Editor's ChoiceTrump’s Destruction Of America’s Soft Power Opens The Door For China

Trump’s neo-isolationist policies have delighted Beijing as they have put China in the perfect position to claim the throne and sit atop the global command.

LONDON: Donald Trump adores being adored. Since moving back into the White House more than a month ago, he has addressed ecstatic fans, rambling on for hours to great applause explaining how he was making America Great Again. For Trump it’s pure theatre. The problem is, like theatre much of what he says is pure fiction.
Take, for example, his remarks to reporters last week at his Florida residence, Mar-a-Lago. Falsely blaming Ukraine’s president for starting the war which has cost tens of thousands of Ukrainian lives, Trump called Zelensky “a dictator without elections” and claimed his support among voters was near rock bottom: “I hate to say it, but he’s down at 4 percent approval rating”, were his exact words. Wrong. According to a report released on Wednesday by the Kyiv International Institute of Sociology, “Zelensky retains a high rate of public trust at about 57 percent.”

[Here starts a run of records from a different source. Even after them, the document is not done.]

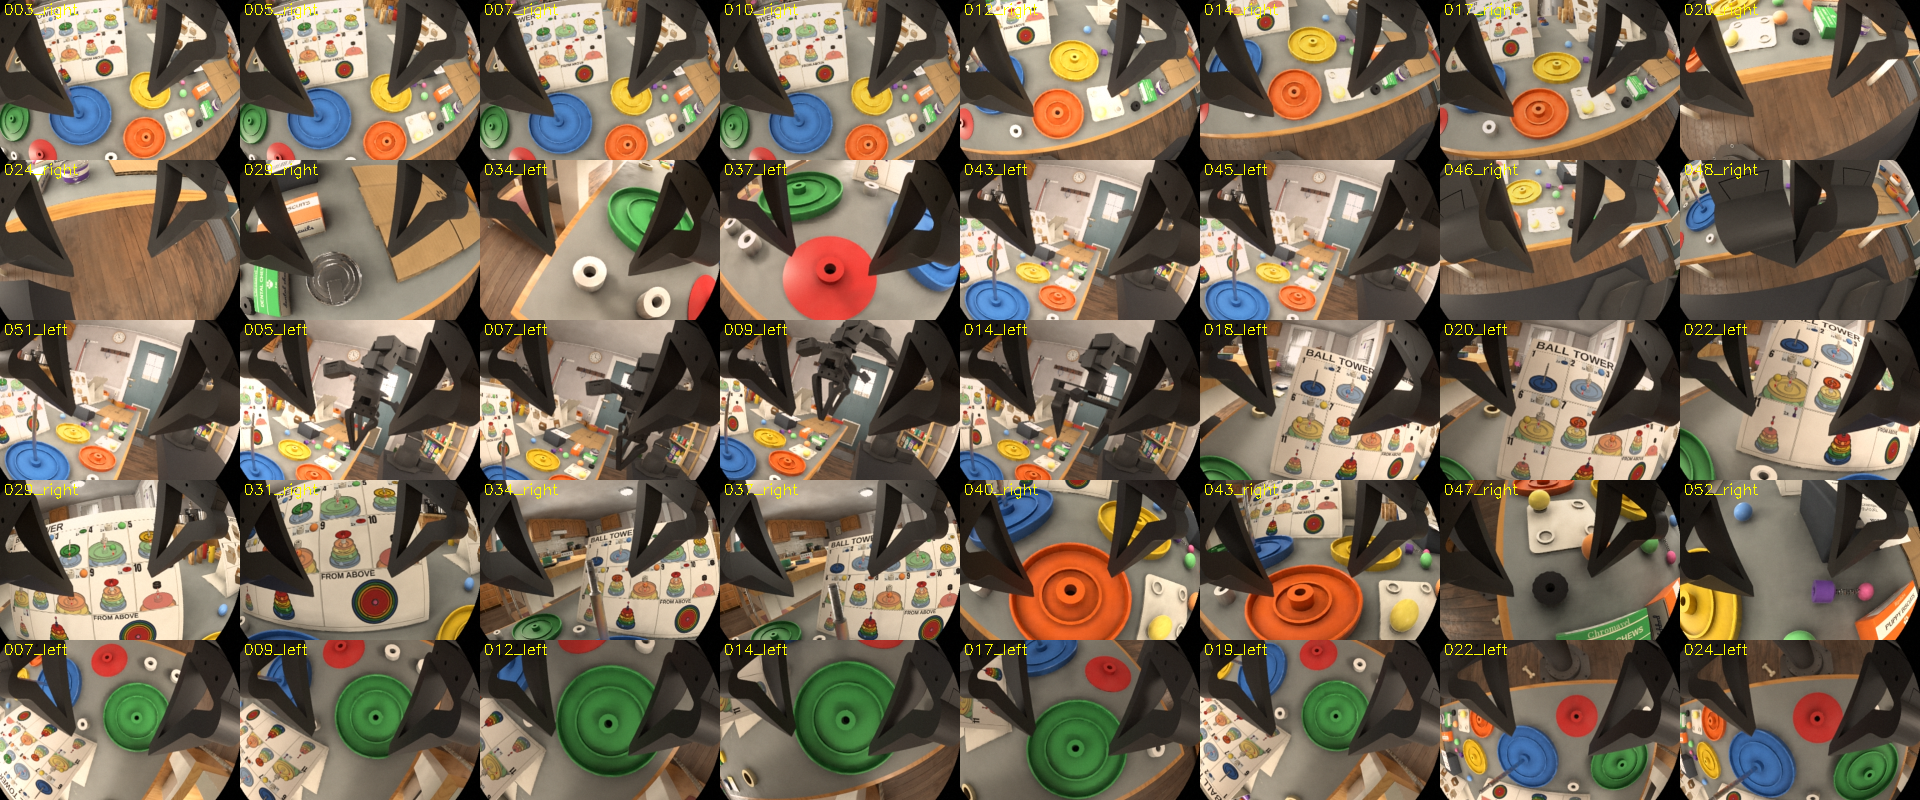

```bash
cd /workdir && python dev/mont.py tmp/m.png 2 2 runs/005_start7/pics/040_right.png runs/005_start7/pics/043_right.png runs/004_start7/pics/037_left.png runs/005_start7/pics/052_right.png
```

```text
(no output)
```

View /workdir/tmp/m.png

On elections, Zelensky was elected to a five-year term on 31 March 2019 by a landslide, voted for by some 75 percent of the electorate. Ukrainian law prohibits parliamentary or presidential elections during a state of martial law, which Ukraine is currently in because of Russia’s full scale invasion of the country. With Russia illegally holding 20 percent of Ukraine while constantly bombarding Ukrainian cities with missiles, it requires very few brain cells to realise that would be impossible to hold free and fair elections. So again, Donald Trump is wrong.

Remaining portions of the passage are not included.